Les couleurs de boucherie
de Eugène Savitzkaya

critiqué par JPGP, le 6 mai 2023
( - 77 ans)


La note:  étoiles
Les dévorations d'Eugène Savitzkaya
Les éditions Flammarion ont la bonne idée de republier un des livres clés - Les Couleurs de boucherie - d’Eugène Savitzkaya. Paru chez Bourgois en 1980, épuisé depuis longtemps, il ouvre - à côté des premiers romans de l'auteur, dont le superbe "Un jeune homme trop gros" - une veine plus personnelle qui va devenir le courant majeur de l'entreprise de l'écrivain belge.

Apparaît en particulier avec un des textes du livre ("Boucherien fabrique") la constitution d'un univers mental et physique où la langue se démonte et se reconstruit afin d'évoquer, au coeur de la sensation, la pureté, la cruauté, la fulgurance de l’imaginaire enfantin.

Sans souci du bon usage et de la bonne morale le corps ou le monde "pue au coeur" et montre ses entrailles.
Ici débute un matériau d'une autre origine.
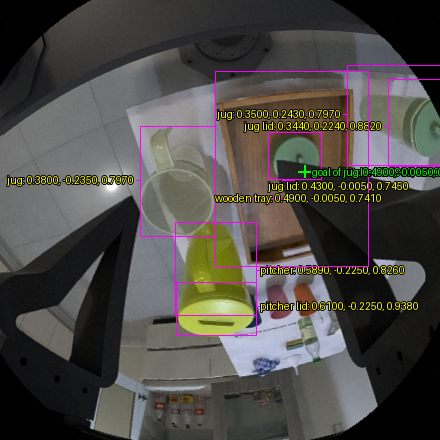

Le corps s'ouvre de ses trous et ses pores pour un jeu de massacre et au besoin des baisers de boue au lépreux de la langue.

La surprise est grande de découvrir si jeune un irrégulier de la langue. Dans la droite ligne de Rimbaud il brave les interdis du sexe, des genres et de la langue. Le texte suinte de divers excrétions. La boucherie sert d'étal au "mangeur décapité, comme au "saint garçon parmi les lions" qui au besoin porte des robes à "couleur de tombe". Elles se dérobent facilement pour que le corps se drape de pourpre ou d'humeurs gluante.

Savitzkaya nous jette déjà dans le volcan de la sensation qui se retrouve par exemple et entre autres dans « À la cyprine » (Editions de Minuit). Mais à l'époque de la Boucherie tout est plus violent car animé de la force qui va de la jeunesse propre à tout risquer.

Le souffle est là à portée de viande et de fleur là où le corps machine s'anime dans une dévoration qui porte "les draps hors de sa chambre" dans un embrigadement général et quasi cosmique là où le sentiment s'ignore au profit de la sensation de "l'obscur garçon" et de ses compagnons.

Dès ce moment où le vent décoiffa le jeune oiseau, celui-ci est emporté dans ses errements nécessaires et salutaires. Tout se débride des sinus au coeur entre douceur et amertume. La vie paraît donc périlleuse sauf bien sûr a qui ose la recherche d'un bonheur libre ou ce qui en tient lieu pour qui ignore le peur et possède l'appétit de dévorer la chair vivante.